洛自醉停下,望望周围。灯光朦胧,寥寥数个不熟悉的人影在前方慢慢移动。
罢了,还是回月风亭等着,以免错过。他举步yù返回,却倏地被人拉住了长袖。
他微惊,瞧向身边不知不觉多出的黑影——借着昏暗的灯光,他看清楚了,狭长的丹凤眼,不是封念逸还是谁?
“醉,醉。”
他似乎真喝醉了,连声叫着他的名。
洛自醉挣开也不是,甩开也不是,只有就这么看着他。
“醉,你,你分明对我说,若……若真要娶男子,就是我……为何,为何如今……”
断断续续的话,让洛自醉愣了愣。
封念逸红着眼看着他,忽然一把将他揽进怀里,头埋在他肩上。
洛自醉有些不自在地微微挣扎着:“往事已矣,逸。”
封念逸抬首,低声道:“一句,一句‘往事已矣’就能消去吗?!”
“为何你竟,你竟变成这样?”
他搂得更紧,洛自醉整个人都贴在他身上,浑身难受:“放开!逸!”
“为何你竟……不记得我?”
念念之间的悲哀和痛苦,让洛自醉停了挣扎,沉默了。
他很快便会发觉罢,他已不是那个他所爱的洛自醉。
他不可能代替那个人,更不可能成为那个人。
所以,封念逸,不可能成为他的朋友。
“醉,你为何不记得我?”
洛自醉暗自叹息。
眼角瞅见不远处假山的灯笼下,几位少女正惊愕地望着他们,他推着封念逸,往更黑暗的地方去。
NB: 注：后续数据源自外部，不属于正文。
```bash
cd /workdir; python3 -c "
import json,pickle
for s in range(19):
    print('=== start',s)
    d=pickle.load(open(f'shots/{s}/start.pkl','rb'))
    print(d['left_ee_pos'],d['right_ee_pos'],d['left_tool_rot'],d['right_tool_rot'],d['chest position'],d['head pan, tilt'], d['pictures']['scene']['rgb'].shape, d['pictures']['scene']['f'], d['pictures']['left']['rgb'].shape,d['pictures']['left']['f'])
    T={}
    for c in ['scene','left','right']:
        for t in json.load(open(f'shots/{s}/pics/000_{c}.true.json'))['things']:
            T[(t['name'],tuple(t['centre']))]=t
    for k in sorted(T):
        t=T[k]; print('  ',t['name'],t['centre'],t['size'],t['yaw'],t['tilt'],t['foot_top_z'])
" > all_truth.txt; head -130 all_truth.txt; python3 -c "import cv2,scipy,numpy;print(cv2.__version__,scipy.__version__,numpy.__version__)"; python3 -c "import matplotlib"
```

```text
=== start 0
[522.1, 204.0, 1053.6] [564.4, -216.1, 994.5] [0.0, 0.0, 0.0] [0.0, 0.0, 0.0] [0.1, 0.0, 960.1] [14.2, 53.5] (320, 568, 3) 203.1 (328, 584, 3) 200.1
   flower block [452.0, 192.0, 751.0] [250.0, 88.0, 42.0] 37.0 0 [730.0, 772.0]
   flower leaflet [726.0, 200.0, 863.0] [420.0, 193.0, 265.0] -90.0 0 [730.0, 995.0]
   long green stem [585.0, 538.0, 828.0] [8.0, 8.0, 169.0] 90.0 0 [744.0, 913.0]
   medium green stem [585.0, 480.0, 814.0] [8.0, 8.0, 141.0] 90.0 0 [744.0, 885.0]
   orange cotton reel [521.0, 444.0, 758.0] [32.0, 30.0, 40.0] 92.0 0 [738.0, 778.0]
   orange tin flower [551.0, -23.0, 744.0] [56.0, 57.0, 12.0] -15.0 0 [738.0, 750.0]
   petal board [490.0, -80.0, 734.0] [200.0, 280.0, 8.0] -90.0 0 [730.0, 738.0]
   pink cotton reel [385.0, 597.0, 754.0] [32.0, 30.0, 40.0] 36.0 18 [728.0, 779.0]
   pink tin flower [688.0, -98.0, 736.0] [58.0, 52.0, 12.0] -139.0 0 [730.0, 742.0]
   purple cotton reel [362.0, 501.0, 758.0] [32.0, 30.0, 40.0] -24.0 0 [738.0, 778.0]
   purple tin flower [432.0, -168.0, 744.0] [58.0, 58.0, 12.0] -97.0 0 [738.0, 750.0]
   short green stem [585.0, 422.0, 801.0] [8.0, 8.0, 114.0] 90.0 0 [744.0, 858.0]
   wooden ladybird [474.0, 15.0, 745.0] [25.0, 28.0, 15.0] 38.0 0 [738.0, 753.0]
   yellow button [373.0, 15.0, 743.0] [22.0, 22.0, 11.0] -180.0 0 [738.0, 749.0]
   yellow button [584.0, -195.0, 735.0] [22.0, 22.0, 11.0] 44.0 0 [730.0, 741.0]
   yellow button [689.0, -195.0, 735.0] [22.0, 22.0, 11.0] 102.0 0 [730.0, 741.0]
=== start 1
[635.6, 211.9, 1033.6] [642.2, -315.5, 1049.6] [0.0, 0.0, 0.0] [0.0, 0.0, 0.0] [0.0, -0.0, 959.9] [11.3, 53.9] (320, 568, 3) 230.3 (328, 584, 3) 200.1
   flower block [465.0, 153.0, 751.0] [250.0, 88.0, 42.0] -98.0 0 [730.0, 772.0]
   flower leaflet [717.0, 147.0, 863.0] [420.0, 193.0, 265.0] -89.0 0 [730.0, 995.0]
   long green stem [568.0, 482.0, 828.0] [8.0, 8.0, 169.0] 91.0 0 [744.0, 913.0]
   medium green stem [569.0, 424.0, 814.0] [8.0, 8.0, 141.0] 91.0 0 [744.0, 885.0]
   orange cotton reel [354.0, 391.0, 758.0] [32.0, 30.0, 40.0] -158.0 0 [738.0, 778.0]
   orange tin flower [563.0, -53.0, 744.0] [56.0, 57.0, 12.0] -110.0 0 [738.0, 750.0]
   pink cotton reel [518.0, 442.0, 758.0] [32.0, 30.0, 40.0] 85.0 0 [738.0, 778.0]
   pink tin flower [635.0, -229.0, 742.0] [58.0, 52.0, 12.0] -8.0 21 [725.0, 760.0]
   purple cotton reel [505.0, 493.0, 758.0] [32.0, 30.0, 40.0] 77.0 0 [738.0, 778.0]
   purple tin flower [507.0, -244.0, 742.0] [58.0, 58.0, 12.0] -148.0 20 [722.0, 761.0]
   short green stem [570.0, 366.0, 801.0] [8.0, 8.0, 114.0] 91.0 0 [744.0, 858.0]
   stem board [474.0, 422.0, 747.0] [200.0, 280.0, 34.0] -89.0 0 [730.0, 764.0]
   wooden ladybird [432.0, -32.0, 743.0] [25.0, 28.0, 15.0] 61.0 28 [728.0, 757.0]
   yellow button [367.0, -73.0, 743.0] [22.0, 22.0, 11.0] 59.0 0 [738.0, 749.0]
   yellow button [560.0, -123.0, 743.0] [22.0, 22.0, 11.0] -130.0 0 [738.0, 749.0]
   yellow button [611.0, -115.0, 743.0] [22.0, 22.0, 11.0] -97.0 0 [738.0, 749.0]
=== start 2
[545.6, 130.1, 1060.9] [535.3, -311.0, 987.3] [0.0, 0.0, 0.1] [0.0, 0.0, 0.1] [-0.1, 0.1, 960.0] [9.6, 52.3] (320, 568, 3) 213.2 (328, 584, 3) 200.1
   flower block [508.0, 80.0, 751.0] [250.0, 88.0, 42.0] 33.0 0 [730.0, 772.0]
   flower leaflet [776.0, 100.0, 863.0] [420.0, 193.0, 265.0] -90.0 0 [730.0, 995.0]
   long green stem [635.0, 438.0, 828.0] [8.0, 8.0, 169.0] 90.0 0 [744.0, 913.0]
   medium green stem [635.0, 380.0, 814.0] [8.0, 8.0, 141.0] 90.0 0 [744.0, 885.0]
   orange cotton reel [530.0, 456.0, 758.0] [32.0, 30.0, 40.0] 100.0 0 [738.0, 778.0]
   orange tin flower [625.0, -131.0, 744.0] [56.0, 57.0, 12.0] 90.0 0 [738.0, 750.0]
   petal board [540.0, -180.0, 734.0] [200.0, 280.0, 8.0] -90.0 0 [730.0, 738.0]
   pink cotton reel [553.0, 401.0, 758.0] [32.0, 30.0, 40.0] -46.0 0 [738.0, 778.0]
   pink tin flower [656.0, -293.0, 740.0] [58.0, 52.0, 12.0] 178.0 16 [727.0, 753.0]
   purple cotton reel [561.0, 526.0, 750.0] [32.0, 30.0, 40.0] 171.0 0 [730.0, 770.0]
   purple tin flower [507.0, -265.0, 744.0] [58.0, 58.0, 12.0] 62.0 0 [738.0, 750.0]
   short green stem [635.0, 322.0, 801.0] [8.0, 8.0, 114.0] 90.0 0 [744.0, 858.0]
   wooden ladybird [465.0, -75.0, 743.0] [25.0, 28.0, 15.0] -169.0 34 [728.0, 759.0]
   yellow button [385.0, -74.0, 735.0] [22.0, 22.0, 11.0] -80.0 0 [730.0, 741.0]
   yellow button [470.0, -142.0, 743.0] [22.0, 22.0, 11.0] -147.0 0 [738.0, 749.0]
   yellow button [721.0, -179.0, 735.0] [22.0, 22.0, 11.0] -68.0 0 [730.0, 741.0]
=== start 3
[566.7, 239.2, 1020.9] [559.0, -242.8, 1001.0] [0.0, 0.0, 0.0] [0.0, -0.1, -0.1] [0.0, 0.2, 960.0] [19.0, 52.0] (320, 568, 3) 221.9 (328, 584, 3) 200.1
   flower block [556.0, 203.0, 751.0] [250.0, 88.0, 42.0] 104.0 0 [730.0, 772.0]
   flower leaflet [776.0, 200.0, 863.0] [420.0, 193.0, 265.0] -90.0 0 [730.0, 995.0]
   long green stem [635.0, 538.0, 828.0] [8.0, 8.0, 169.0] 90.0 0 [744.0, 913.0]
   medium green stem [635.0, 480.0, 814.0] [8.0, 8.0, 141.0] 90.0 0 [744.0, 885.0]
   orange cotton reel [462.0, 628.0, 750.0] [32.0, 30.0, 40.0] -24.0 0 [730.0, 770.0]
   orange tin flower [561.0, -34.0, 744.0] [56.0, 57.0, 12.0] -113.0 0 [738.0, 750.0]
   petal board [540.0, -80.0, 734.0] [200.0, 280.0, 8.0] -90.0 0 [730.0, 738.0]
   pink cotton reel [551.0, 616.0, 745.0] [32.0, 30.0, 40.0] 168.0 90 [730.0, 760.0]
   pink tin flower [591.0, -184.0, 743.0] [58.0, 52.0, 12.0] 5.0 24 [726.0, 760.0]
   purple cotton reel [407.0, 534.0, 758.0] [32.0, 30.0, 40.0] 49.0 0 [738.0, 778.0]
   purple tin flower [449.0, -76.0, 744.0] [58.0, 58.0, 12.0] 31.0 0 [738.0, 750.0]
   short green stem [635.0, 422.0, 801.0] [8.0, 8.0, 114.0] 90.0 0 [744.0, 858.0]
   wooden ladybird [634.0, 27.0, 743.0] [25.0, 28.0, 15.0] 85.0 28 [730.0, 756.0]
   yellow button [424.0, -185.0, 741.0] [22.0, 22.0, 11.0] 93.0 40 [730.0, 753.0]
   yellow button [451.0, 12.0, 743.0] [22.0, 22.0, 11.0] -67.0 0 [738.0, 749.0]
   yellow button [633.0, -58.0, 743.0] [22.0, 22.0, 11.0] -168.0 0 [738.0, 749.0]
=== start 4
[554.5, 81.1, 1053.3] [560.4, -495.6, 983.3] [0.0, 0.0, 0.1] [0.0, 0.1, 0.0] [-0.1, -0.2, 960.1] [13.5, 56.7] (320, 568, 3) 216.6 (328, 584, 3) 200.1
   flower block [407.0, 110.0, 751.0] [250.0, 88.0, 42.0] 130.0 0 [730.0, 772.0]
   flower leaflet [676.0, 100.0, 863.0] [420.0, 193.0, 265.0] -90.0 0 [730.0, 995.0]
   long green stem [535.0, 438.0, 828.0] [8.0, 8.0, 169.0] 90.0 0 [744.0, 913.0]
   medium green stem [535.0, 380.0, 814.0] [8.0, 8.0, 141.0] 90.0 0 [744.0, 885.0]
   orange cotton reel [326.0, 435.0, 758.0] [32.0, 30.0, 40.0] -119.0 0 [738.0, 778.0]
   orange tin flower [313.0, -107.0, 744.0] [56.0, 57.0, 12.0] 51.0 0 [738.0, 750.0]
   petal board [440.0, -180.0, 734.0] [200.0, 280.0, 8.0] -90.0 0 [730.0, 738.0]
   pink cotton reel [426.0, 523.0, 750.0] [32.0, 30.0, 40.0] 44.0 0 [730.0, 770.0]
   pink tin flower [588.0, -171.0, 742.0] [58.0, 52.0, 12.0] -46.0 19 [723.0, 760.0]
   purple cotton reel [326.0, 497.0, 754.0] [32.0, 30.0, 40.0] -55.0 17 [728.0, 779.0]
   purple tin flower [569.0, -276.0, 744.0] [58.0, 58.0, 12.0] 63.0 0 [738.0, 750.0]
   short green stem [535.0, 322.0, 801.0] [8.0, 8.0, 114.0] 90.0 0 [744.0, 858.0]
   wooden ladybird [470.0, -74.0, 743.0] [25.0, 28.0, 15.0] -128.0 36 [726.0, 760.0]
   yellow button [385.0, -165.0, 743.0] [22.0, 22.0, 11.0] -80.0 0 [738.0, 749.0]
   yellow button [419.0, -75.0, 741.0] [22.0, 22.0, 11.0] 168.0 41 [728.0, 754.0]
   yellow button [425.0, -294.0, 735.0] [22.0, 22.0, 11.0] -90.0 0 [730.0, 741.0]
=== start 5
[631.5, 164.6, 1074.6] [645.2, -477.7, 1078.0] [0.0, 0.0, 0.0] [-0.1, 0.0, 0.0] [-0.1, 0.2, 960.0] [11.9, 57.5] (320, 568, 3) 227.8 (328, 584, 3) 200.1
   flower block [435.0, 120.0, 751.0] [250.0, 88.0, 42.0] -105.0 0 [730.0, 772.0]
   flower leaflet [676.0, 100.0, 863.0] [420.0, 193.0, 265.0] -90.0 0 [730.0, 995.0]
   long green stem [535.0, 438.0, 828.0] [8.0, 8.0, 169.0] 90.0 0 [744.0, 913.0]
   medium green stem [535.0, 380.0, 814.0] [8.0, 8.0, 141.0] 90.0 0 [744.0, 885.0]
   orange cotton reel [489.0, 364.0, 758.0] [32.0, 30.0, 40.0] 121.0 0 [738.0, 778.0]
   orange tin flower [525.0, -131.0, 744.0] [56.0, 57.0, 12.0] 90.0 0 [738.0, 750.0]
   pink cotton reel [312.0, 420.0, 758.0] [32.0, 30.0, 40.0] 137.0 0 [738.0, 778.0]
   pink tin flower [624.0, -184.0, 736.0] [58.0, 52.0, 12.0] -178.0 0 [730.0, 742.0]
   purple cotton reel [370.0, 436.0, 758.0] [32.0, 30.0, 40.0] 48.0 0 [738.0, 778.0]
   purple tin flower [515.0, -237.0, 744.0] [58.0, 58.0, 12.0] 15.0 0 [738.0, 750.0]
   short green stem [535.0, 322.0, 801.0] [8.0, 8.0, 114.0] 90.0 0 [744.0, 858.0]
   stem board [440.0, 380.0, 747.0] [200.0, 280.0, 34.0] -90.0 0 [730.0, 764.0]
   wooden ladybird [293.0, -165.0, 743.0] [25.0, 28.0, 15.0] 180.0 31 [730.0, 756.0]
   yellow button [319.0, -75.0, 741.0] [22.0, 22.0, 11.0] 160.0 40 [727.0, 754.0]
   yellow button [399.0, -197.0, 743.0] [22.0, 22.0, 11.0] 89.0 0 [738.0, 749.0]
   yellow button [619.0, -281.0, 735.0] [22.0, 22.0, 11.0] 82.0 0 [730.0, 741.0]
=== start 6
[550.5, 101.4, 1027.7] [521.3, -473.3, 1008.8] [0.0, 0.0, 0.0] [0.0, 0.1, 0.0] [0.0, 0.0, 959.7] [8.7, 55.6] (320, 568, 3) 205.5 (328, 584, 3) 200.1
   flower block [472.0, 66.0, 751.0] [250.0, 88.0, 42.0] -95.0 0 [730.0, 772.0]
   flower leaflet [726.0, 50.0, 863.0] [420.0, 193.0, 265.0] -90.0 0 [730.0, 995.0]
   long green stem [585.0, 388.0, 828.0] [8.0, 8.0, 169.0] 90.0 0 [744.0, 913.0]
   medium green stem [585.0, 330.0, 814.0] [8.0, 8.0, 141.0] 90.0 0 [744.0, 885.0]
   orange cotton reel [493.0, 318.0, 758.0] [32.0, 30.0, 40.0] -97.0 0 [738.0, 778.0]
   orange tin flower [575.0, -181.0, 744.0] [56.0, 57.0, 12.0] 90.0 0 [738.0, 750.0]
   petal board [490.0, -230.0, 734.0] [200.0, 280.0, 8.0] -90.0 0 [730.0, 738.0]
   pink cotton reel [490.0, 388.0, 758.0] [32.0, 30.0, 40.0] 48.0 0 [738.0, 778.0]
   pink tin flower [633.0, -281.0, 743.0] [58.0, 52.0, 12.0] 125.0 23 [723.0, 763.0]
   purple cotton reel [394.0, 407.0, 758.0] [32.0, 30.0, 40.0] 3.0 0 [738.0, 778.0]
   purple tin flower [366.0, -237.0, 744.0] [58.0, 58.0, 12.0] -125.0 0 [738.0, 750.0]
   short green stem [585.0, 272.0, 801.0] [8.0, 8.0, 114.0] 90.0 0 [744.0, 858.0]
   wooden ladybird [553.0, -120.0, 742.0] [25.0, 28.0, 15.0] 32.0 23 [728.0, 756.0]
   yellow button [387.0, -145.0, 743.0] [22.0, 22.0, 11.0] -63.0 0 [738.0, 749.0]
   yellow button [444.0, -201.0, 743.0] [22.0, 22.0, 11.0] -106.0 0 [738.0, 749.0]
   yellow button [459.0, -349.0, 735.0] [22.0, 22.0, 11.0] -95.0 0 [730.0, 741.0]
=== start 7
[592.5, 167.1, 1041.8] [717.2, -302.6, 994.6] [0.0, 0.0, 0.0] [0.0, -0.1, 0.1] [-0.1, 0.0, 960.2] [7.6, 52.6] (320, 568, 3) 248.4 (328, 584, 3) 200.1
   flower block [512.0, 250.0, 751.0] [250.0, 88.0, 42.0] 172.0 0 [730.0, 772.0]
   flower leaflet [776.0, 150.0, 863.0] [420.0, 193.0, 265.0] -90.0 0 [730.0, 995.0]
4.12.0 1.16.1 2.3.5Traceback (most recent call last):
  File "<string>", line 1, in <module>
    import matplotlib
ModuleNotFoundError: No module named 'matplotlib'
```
走了数十步,绕进另一座僻静的假山后,他才又静默下来。
这下不知明日又有什么闲言碎语传出了。毕竟封念逸方才在筵席上说了那些话,让人不想入非非都难。唉,这个国度,男子和男子竟然也有风言风语传出,实在——
“你为何要入宫……那悯儿死了,你就万念俱灰了?”
悯儿?封念逸也知道么?
“与其入宫,不如等我回来。”
“入宫,和那么多人分一个……你甘心吗?还是你根本不在乎?你明明说……如果非要是男子,就一定是我……”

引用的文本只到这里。